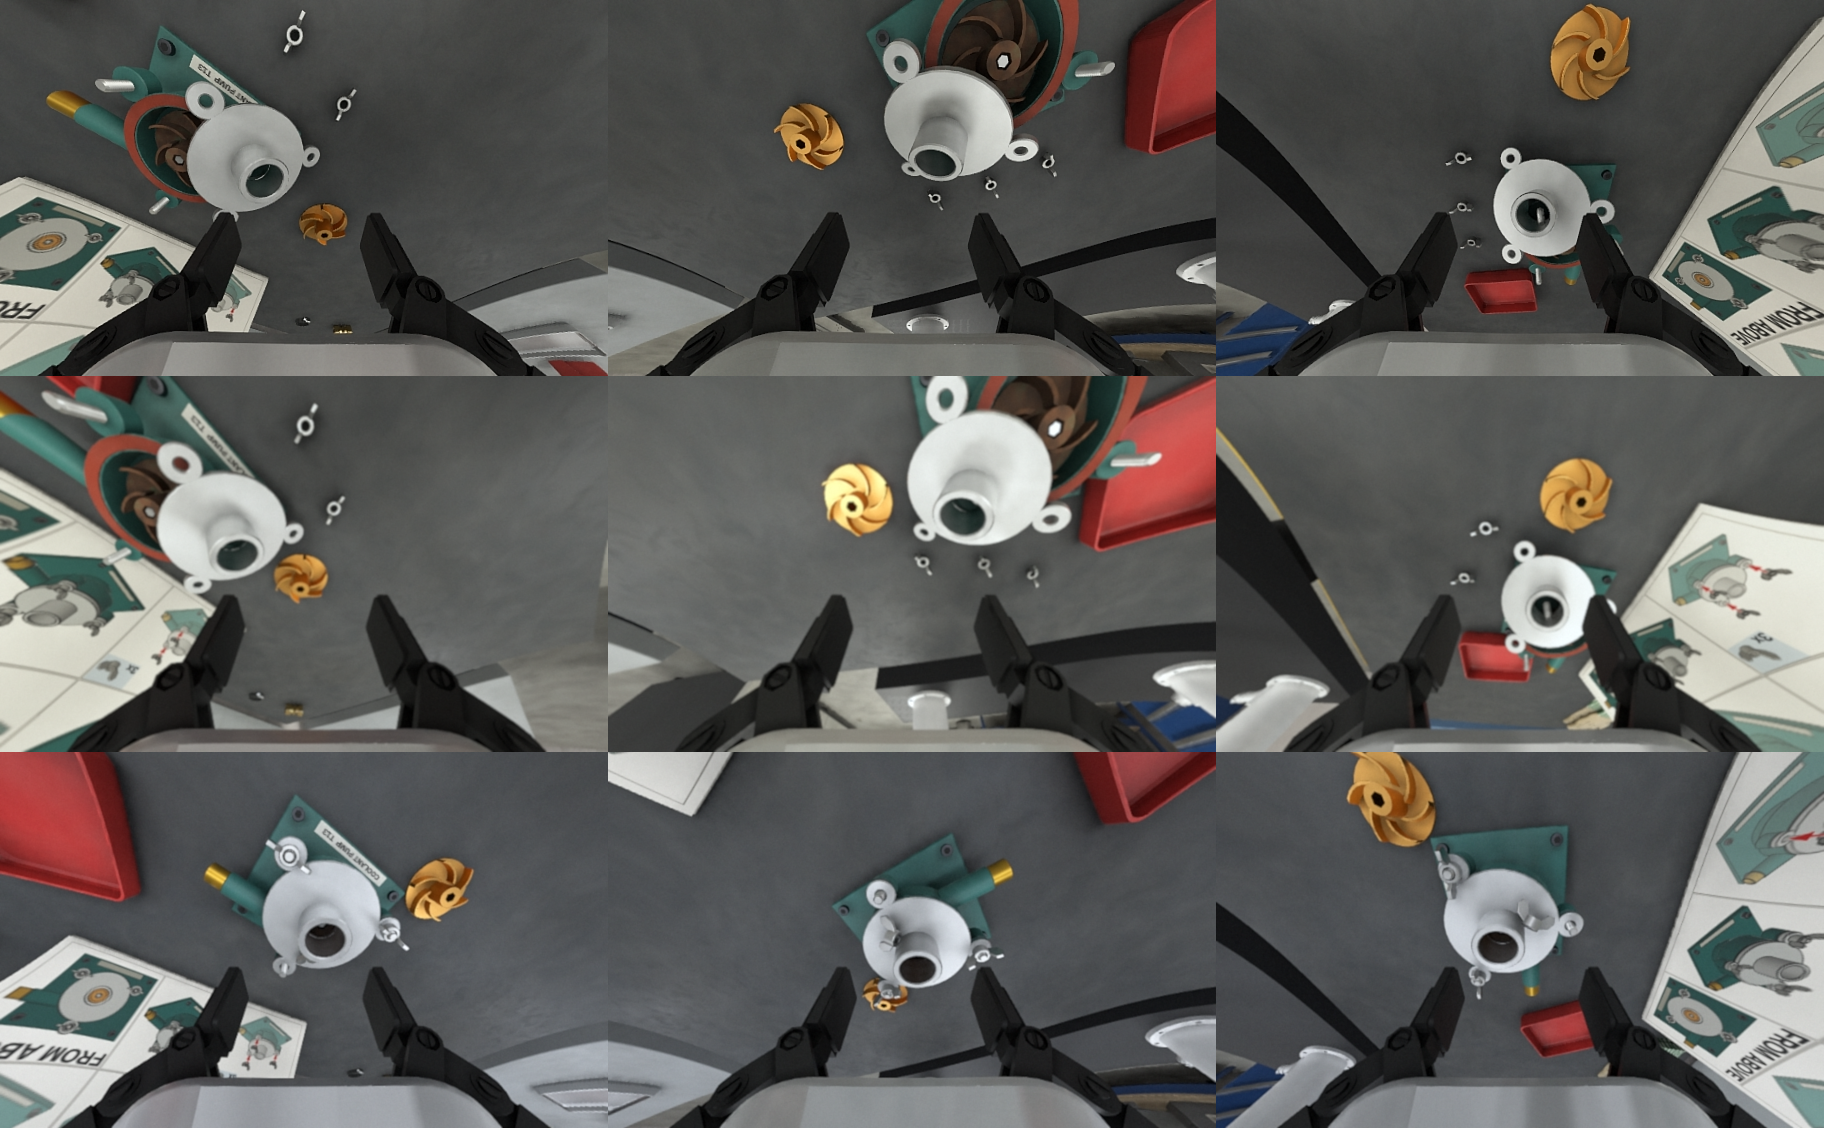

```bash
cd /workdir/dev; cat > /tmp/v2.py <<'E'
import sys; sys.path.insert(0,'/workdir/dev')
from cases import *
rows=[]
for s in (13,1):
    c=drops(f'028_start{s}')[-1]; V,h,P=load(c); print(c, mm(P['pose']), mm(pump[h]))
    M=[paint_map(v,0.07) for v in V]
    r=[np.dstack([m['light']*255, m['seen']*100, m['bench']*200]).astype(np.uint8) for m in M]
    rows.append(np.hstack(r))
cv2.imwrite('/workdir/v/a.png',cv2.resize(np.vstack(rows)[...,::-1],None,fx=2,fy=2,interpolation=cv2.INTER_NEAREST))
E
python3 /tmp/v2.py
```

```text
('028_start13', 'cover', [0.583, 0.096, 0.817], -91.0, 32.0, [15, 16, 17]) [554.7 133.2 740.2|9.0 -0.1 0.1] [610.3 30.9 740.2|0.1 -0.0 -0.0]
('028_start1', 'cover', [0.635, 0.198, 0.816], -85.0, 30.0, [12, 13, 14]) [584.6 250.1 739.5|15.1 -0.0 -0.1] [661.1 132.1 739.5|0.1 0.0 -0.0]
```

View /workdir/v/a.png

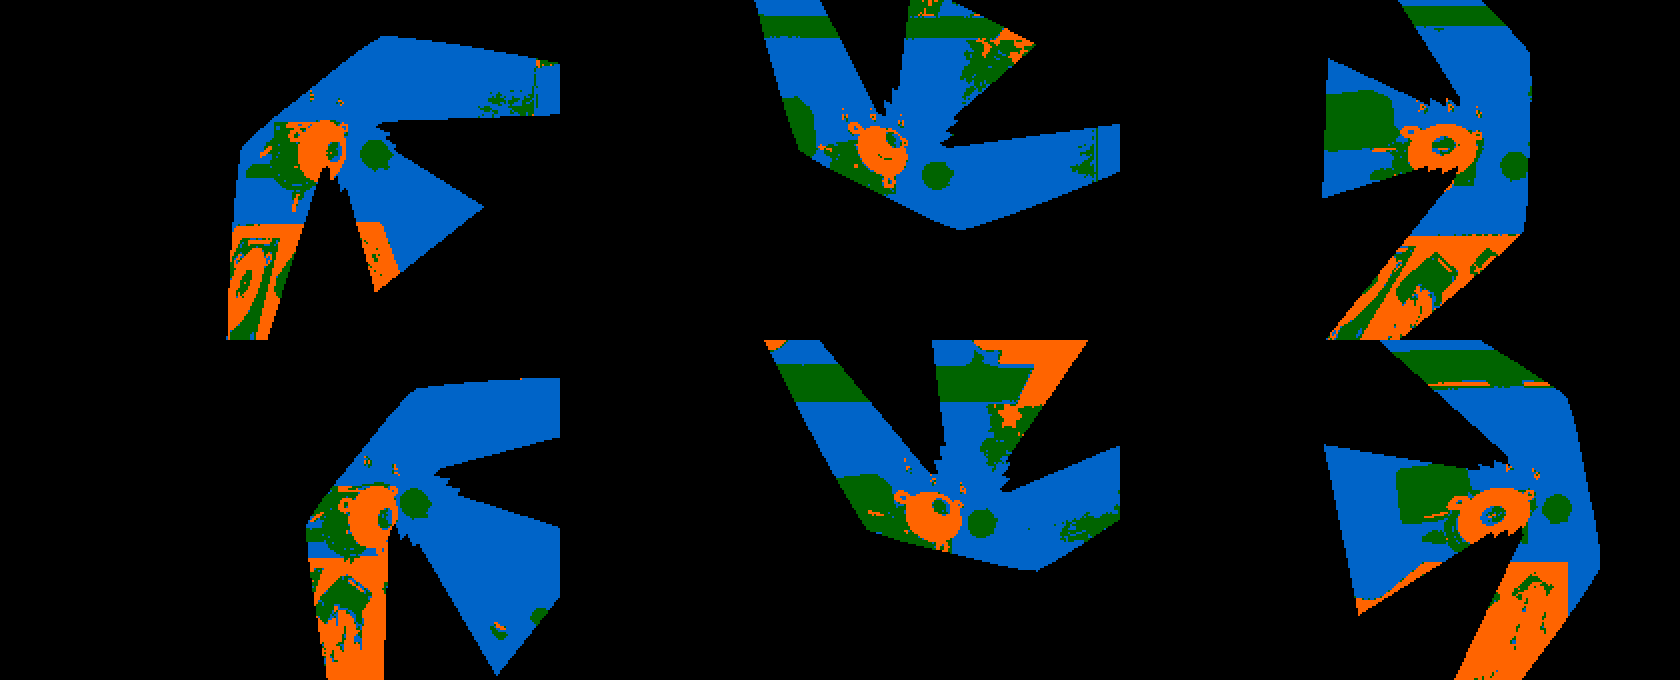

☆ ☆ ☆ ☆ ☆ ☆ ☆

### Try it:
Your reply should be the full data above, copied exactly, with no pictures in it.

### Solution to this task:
```bash
cd /workdir/dev; cat > /tmp/v2.py <<'E'
import sys; sys.path.insert(0,'/workdir/dev')
from cases import *
rows=[]
for s in (13,1):
    c=drops(f'028_start{s}')[-1]; V,h,P=load(c); print(c, mm(P['pose']), mm(pump[h]))
    M=[paint_map(v,0.07) for v in V]
    r=[np.dstack([m['light']*255, m['seen']*100, m['bench']*200]).astype(np.uint8) for m in M]
    rows.append(np.hstack(r))
cv2.imwrite('/workdir/v/a.png',cv2.resize(np.vstack(rows)[...,::-1],None,fx=2,fy=2,interpolation=cv2.INTER_NEAREST))
E
python3 /tmp/v2.py
```

```text
('028_start13', 'cover', [0.583, 0.096, 0.817], -91.0, 32.0, [15, 16, 17]) [554.7 133.2 740.2|9.0 -0.1 0.1] [610.3 30.9 740.2|0.1 -0.0 -0.0]
('028_start1', 'cover', [0.635, 0.198, 0.816], -85.0, 30.0, [12, 13, 14]) [584.6 250.1 739.5|15.1 -0.0 -0.1] [661.1 132.1 739.5|0.1 0.0 -0.0]
```

View /workdir/v/a.png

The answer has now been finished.